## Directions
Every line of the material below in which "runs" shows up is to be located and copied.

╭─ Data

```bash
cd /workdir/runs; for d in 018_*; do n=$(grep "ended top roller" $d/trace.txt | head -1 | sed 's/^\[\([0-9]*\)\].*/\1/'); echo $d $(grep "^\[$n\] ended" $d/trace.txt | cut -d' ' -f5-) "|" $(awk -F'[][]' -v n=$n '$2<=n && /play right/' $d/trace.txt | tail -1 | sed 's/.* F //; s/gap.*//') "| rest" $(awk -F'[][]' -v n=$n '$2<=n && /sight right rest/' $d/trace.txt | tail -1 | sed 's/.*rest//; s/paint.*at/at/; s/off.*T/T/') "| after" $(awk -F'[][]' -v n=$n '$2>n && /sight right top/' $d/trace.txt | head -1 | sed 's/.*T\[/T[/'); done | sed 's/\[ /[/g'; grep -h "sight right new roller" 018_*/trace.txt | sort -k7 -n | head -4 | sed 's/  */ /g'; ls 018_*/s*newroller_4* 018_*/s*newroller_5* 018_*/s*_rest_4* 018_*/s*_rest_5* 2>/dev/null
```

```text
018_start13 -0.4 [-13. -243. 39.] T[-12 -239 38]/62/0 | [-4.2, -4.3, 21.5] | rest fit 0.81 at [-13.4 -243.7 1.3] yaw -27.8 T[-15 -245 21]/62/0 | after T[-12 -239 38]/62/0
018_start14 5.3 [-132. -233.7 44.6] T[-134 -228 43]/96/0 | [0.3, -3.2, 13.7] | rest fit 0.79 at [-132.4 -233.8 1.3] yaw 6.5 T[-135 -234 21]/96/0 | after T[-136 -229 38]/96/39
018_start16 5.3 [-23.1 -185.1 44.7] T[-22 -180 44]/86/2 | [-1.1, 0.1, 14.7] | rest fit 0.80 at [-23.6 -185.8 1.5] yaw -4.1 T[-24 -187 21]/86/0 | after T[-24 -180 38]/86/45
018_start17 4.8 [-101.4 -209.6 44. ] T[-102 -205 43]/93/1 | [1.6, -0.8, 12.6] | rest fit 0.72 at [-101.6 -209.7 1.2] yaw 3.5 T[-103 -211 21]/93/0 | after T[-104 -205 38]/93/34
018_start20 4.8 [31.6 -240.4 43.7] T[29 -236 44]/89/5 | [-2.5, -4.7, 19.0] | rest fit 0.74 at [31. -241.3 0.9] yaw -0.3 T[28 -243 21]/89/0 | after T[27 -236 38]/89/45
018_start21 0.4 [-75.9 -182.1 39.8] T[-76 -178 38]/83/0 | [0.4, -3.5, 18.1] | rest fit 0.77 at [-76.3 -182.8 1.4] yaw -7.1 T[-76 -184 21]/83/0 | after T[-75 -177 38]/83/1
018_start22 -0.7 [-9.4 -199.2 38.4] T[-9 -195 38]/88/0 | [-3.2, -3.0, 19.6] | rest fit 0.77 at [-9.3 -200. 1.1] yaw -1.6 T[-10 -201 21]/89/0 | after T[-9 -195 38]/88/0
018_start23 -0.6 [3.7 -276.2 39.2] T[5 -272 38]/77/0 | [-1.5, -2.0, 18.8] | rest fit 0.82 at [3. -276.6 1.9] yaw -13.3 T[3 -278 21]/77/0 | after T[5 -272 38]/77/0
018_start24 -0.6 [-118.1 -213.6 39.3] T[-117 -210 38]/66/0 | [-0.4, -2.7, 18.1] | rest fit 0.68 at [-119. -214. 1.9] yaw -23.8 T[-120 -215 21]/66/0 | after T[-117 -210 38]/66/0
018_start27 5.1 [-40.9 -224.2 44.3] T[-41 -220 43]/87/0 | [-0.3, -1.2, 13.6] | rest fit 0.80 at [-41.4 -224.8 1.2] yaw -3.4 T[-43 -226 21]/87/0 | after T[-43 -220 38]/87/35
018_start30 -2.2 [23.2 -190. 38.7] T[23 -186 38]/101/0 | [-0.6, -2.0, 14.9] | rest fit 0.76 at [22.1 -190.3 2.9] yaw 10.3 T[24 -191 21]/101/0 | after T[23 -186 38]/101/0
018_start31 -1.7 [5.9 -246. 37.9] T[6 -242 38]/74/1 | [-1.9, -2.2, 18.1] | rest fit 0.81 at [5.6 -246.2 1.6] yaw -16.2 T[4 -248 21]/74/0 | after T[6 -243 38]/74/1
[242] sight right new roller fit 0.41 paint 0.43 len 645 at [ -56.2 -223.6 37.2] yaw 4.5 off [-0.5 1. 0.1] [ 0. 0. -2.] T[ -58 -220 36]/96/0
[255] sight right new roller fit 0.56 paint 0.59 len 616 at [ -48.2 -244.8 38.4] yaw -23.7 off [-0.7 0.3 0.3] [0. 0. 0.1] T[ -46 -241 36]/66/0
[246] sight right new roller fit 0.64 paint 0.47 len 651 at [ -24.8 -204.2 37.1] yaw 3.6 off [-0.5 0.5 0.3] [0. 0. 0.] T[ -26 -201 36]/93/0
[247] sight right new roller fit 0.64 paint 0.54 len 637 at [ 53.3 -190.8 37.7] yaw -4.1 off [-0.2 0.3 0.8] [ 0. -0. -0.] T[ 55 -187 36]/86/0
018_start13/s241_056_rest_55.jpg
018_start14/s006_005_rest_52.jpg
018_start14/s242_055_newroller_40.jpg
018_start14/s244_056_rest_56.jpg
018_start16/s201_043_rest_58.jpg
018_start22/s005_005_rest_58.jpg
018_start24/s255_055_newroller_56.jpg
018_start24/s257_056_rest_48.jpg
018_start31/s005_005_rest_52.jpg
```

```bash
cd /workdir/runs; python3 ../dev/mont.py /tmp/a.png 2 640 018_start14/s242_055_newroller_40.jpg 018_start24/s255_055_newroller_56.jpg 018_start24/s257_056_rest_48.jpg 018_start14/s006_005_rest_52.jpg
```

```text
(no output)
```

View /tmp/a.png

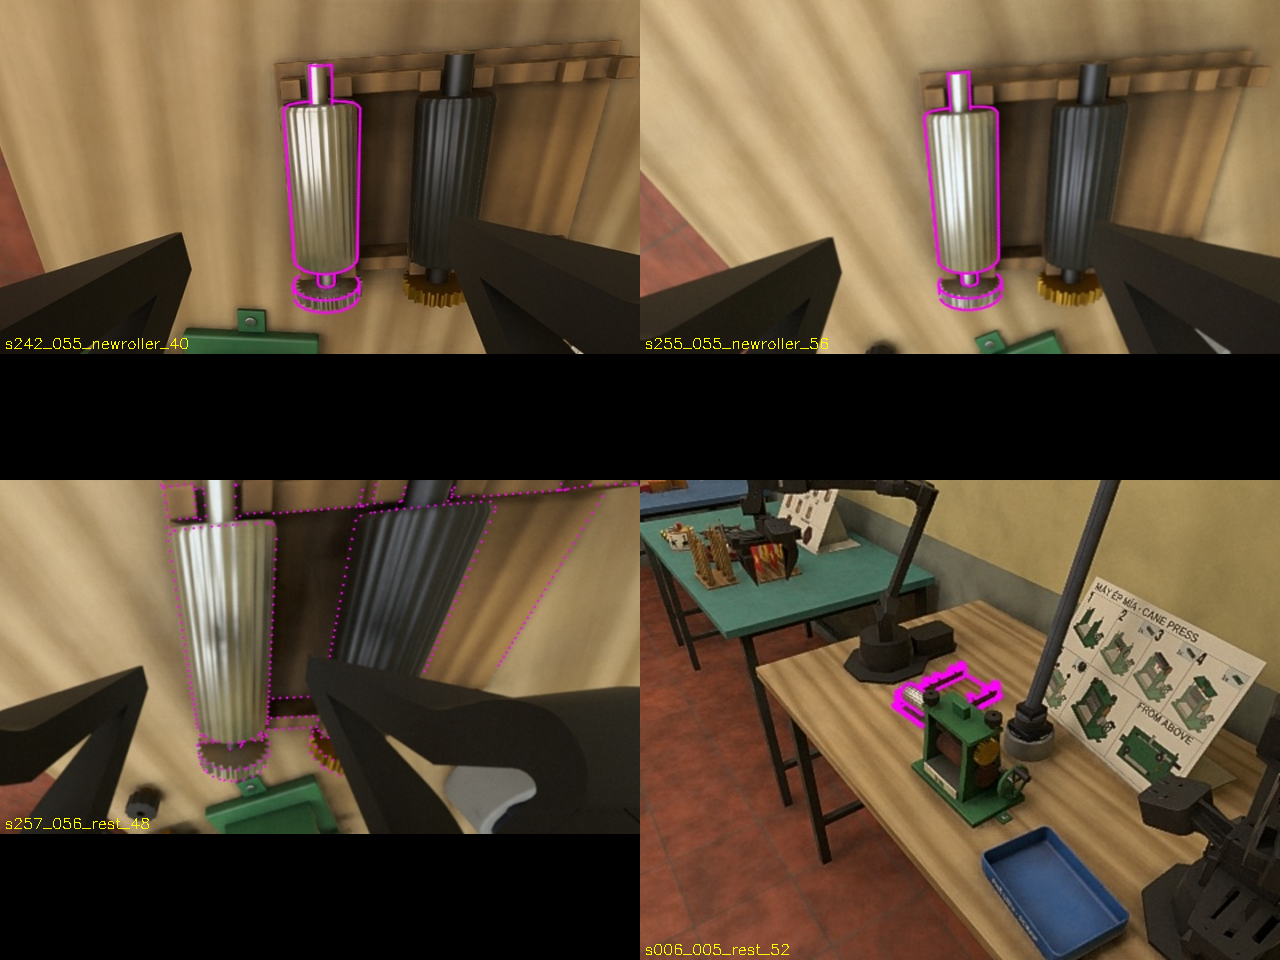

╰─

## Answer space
cd /workdir/runs; for d in 018_*; do n=$(grep "ended top roller" $d/trace.txt | head -1 | sed 's/^\[\([0-9]*\)\].*/\1/'); echo $d $(grep "^\[$n\] ended" $d/trace.txt | cut -d' ' -f5-) "|" $(awk -F'[][]' -v n=$n '$2<=n && /play right/' $d/trace.txt | tail -1 | sed 's/.* F //; s/gap.*//') "| rest" $(awk -F'[][]' -v n=$n '$2<=n && /sight right rest/' $d/trace.txt | tail -1 | sed 's/.*rest//; s/paint.*at/at/; s/off.*T/T/') "| after" $(awk -F'[][]' -v n=$n '$2>n && /sight right top/' $d/trace.txt | head -1 | sed 's/.*T\[/T[/'); done | sed 's/\[ /[/g'; grep -h "sight right new roller" 018_*/trace.txt | sort -k7 -n | head -4 | sed 's/  */ /g'; ls 018_*/s*newroller_4* 018_*/s*newroller_5* 018_*/s*_rest_4* 018_*/s*_rest_5* 2>/dev/null
cd /workdir/runs; python3 ../dev/mont.py /tmp/a.png 2 640 018_start14/s242_055_newroller_40.jpg 018_start24/s255_055_newroller_56.jpg 018_start24/s257_056_rest_48.jpg 018_start14/s006_005_rest_52.jpg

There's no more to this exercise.